Raramente mi occupo, quando non mi limito a commentare interventi altrui, del teatrino della politica politicante italiana. Ma anche coloro che sono meno appassionati del soggetto non possono fare a meno di riscontrare, come accade per il calcio in occasione dei campionati mondiali, un periodico riaccendersi di pubblico interesse per il tema; e nulla in questo tema colpisce l’attenzione come il retroscena costante del conflitto tra le le due “culture di destra” che continuano a contendersi l’opinione pubblica nostrana, ed intorno a cui ruotano gran parte dei tentativi delle fazioni di palazzo di trovare sponda per i rispettivi giochi.

La prima cultura, che al suo meglio si vorrebbe magari liberista, machiavellica, garantista, libertina, rampante, ma che per i suoi critici si rivela molto più spesso corrotta, clericale, mafiosa, faccendiera, mercenaria, è ovviamente quella berlusconiana. La seconda, forcaiola, perbenista, demagogica, legalista, paternalista, vagamente neoluddita, ma per molti oggi troppo vicina ad ambienti che almeno un tempo non facevano della legalità borghese esattamente l’unico loro ideale, è ovviamente quella dipietrina. Populista e bonapartista la prima, popolaresca e vandeana la seconda, riescono indubbiamente a porre il loro scontro al centro quanto meno sociologico della vita politica del paese, in parte oscurando o marginalizzando altre sensibilità, esigenze e spartiacque che per taluni potrebbero rivestire molto più interesse. Ad esempio in materia di giustizia sociale, sovranità, laicità, identità, moneta, autodeterminazione, federalismo, sussidiarietà, controllo dei mezzi di produzione, libertà di ricerca, etc.

Non che appunto non si sprechino le critiche per queste due culture, forse soprattutto per la loro inadeguatezza a farsi da adeguata cinghia di trasmissione alla reale struttura di potere, locale e internazionale, che continua a dominare la società italiana, così da mantenere il sistema in una (relativa) crisi permanente, di cui ci si può compiacere o meno, ma che rappresenta senza dubbio una delle principali anomali italiane nell’ambito ad esempio del G8. C’è spazio tra di esse per una terza (e secondo altri “vera”) destra? Naturalmente parliamo della possibile destra declinata su un “patriottismo costituzionale” vagamente gollista, e nella realtà fondata più sulla “political correctness” definita dalle istituzioni, dai media, dalle burocrazie atlantiche ed europee, e dalle élites locali, che su un “popolo” di riferimento come le altre due…

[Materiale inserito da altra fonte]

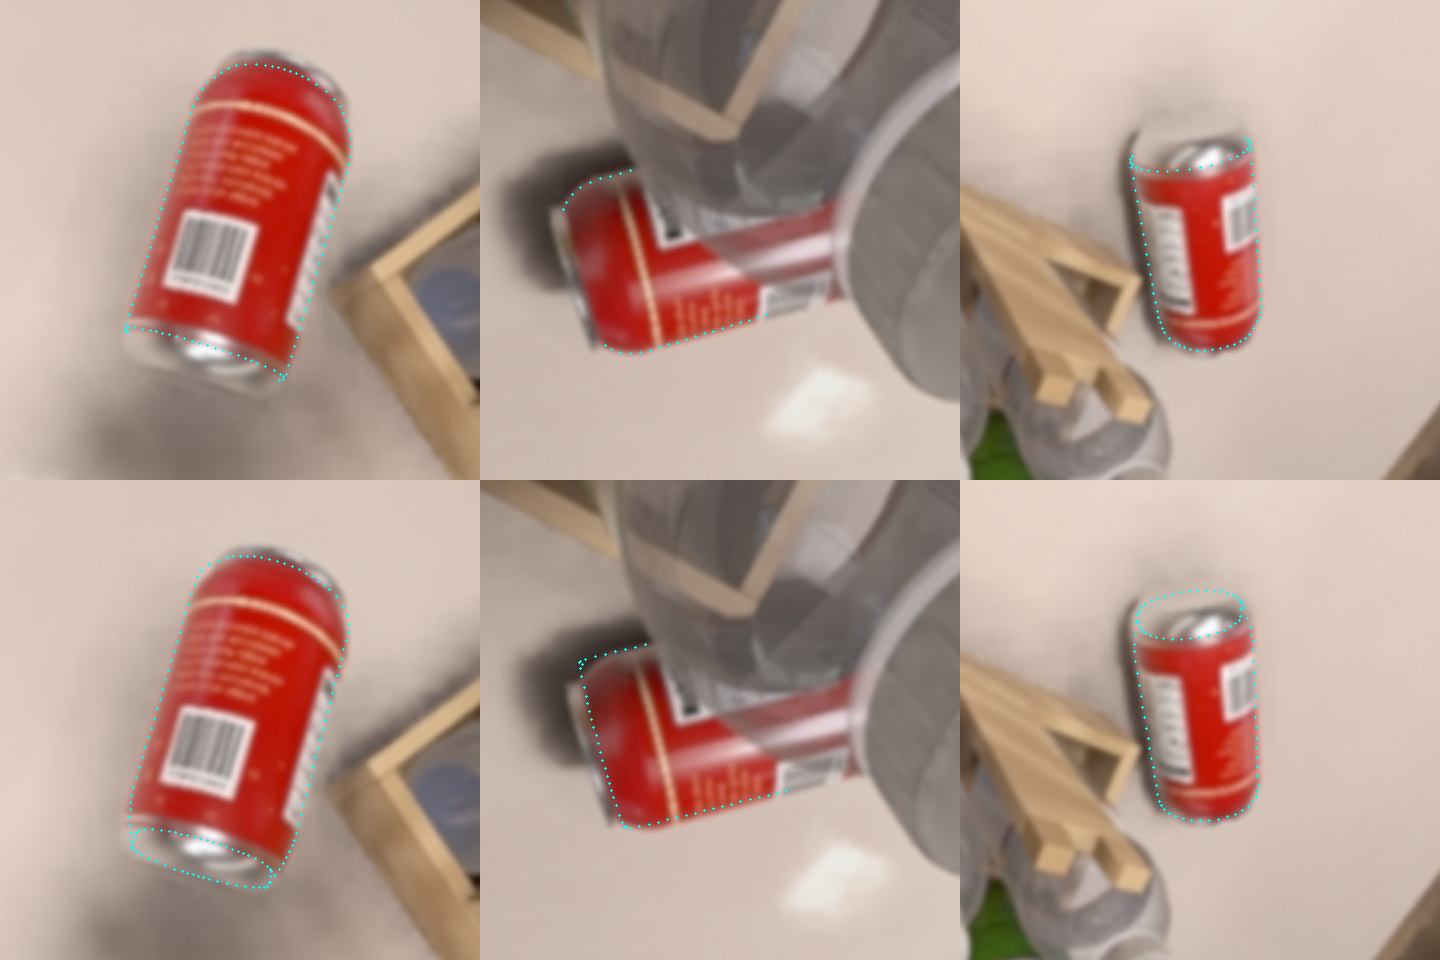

Chi vivrà vedrà. Ma quello che davvero colpisce è come la quasi totalità dei commentatori si accanisca a considerare questione centrale quello che potrebbe o dovrebbe essere e diventare la “destra” o la “democrazia liberale”, laddove quasi nessuno sembra preccupato dalla sostanziale estinzione in Italia di una qualsiasi “sinistra” propriamente detta o se è per questo di una  qualsiasi visione diversa della democrazia medesima (ad esempio… socialista, nei numerosi e vari significati che la parolaccia può rivestire).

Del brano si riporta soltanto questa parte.